Subscribe PPC Land newsletter ✉️ for similar stories like this one
Timeline
- August 13-19, 2025: Censuswide conducts survey of 4,000 consumers across US and UK on behalf of Verve
- December 5, 2025: Verve releases 2025 In-App User Privacy Report showing 65% of consumers worried about AI data training
- July 2025: Separate research reveals 59% of consumers uncomfortable with data used for AI training
- September 11, 2025: European Data Protection Board adopts guidelines on DSA and GDPR compliance intersection
- October 2025: IAB Tech Lab opens public comment period on privacy framework updates through December 1
- November 17, 2025: Google announces privacy controls for Indiana, Kentucky, Rhode Island effective January 2026
- November 2025: Brussels proposes GDPR amendments to benefit AI developers
- January 1, 2026: Indiana Consumer Data Protection Law, Kentucky Consumer Data Protection Act, Rhode Island Data Transparency take effect
Subscribe PPC Land newsletter ✉️ for similar stories like this one
Summary
Who: Verve Group surveyed 4,000 mobile app users evenly split between the United States and United Kingdom, spanning five age groups (16-24, 25-34, 35-44, 45-54, 55+) with balanced gender representation.
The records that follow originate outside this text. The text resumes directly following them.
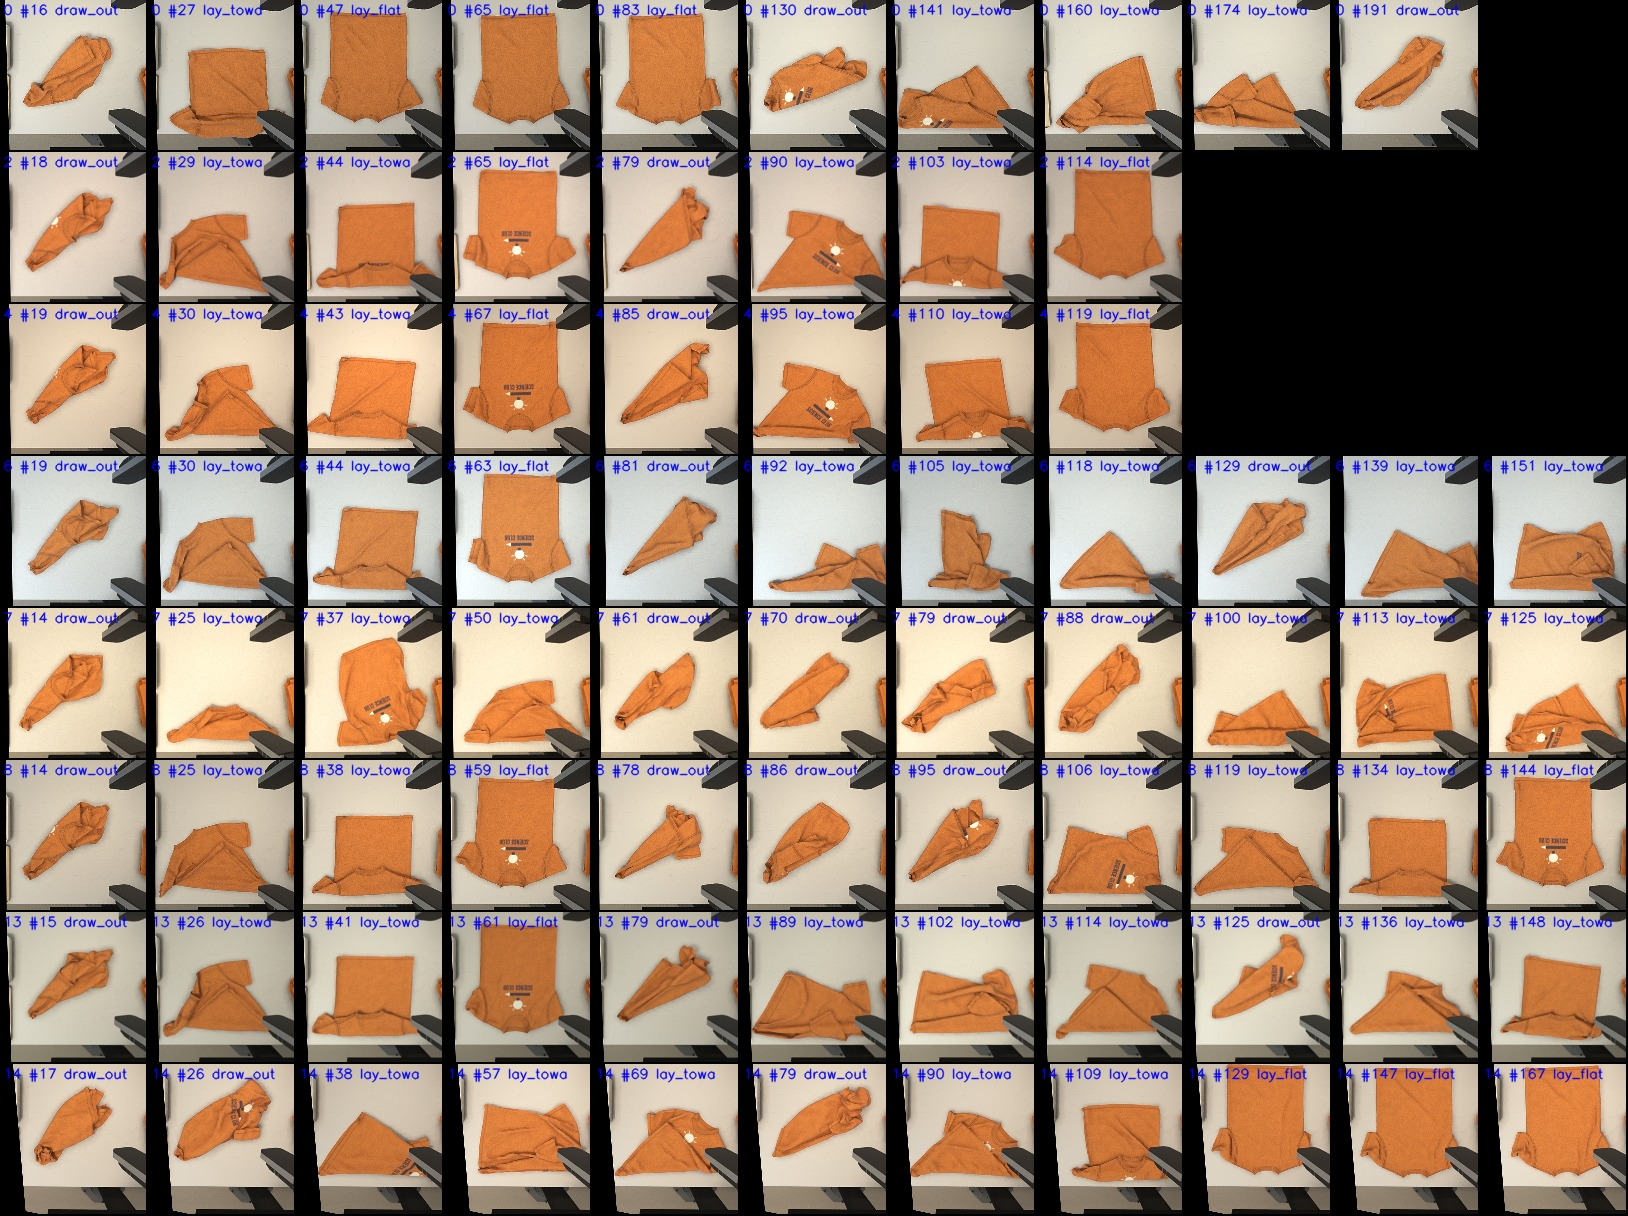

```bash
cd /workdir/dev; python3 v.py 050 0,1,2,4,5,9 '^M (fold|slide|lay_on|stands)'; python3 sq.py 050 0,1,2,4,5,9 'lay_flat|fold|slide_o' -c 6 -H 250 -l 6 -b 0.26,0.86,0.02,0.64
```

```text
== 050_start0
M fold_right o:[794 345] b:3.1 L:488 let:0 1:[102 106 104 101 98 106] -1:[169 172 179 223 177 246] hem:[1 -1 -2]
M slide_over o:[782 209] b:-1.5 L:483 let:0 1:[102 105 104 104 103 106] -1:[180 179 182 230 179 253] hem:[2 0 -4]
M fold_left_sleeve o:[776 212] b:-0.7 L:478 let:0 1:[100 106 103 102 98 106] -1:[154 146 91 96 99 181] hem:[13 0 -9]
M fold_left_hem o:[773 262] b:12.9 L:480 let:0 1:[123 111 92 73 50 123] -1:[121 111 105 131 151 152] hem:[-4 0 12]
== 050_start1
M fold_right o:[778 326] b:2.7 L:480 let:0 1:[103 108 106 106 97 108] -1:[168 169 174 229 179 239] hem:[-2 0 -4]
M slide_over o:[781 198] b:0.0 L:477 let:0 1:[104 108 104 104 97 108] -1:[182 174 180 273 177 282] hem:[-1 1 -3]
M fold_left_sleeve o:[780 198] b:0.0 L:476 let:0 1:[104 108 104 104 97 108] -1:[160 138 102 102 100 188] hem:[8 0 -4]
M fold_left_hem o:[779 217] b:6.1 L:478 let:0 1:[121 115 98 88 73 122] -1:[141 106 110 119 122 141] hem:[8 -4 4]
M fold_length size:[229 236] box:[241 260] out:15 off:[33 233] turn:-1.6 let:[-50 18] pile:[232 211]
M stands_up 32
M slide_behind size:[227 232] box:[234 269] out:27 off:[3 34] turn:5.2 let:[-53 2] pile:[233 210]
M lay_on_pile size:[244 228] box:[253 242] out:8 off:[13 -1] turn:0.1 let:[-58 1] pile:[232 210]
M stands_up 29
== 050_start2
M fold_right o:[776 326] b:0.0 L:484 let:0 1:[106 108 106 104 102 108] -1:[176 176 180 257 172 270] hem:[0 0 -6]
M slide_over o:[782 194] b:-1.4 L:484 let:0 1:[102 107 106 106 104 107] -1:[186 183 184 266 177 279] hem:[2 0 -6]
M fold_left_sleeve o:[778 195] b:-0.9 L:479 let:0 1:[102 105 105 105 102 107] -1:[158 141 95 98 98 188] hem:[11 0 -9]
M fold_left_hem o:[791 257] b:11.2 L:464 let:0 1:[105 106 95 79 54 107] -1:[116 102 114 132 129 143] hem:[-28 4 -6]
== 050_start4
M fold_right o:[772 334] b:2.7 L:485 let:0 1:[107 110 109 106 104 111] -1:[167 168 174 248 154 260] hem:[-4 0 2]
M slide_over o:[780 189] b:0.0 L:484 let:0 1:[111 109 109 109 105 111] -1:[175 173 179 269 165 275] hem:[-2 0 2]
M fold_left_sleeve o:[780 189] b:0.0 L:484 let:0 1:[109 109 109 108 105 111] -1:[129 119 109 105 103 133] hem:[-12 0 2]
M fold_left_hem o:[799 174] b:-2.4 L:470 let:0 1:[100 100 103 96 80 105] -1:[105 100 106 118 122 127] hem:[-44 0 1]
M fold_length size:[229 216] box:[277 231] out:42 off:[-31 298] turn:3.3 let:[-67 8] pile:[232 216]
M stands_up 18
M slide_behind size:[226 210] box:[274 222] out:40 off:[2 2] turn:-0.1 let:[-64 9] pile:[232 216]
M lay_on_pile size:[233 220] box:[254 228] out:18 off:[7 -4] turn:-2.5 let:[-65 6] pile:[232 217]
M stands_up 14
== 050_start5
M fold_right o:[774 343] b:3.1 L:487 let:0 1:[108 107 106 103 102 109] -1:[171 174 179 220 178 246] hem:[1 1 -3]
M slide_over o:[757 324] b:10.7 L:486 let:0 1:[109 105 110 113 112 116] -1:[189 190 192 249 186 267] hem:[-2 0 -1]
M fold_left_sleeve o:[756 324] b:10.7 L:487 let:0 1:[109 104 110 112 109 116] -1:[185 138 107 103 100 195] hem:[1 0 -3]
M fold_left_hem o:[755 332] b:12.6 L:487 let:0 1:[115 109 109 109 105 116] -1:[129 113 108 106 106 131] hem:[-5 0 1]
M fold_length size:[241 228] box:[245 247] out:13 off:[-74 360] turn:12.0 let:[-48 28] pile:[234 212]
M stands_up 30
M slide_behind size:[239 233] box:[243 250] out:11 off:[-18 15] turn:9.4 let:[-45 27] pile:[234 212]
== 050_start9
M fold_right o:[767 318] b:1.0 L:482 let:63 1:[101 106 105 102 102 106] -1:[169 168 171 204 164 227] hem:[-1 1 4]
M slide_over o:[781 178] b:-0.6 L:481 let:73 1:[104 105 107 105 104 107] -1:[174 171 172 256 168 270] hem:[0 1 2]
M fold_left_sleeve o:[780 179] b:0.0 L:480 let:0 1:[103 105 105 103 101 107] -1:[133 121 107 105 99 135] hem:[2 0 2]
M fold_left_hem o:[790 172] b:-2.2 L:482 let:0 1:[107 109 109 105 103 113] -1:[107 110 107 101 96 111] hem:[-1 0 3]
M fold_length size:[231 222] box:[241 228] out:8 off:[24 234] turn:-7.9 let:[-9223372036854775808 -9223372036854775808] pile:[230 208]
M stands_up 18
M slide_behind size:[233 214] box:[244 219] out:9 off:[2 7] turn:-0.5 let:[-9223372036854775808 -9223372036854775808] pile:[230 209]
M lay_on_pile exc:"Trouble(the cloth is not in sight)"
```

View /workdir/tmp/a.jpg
The research was conducted by Censuswide, an independent research firm that follows Market Research Society and ESOMAR principles.
What: The 2025 In-App User Privacy Report documents a 40% year-over-year increase in consumer concerns about data being used to train AI models, with 65% of respondents now expressing heightened anxiety about this practice. The research shows 97% of consumers demand greater transparency from app publishers and platforms about data collection and usage. Despite rising privacy concerns, 75% of respondents said they're willing to accept advertising in exchange for free content, up from 67% in 2024.
When: Censuswide conducted the survey between August 13 and August 19, 2025, with Verve releasing the complete findings on December 5, 2025. The research provides year-over-year comparisons with a similar 2024 survey conducted in August 2024 that included 4,001 consumers.
Where: The survey covered consumers across the United States and United Kingdom, with 2,000 respondents in each country. The findings have implications for global digital advertising markets, particularly as privacy regulations continue expanding across multiple jurisdictions including European Union member states and US states implementing comprehensive consumer data protection laws.
Why: The research addresses fundamental questions about consumer trust in digital advertising as artificial intelligence adoption accelerates and privacy concerns intensify. Growing anxiety about data collection practices, coupled with unclear communication about AI training usage, threatens the sustainability of ad-supported business models that depend on consumer willingness to share information in exchange for free content and personalized experiences. The findings provide evidence-based guidance for publishers and advertisers seeking to build trust while maintaining effective targeting and measurement capabilities in privacy-conscious markets.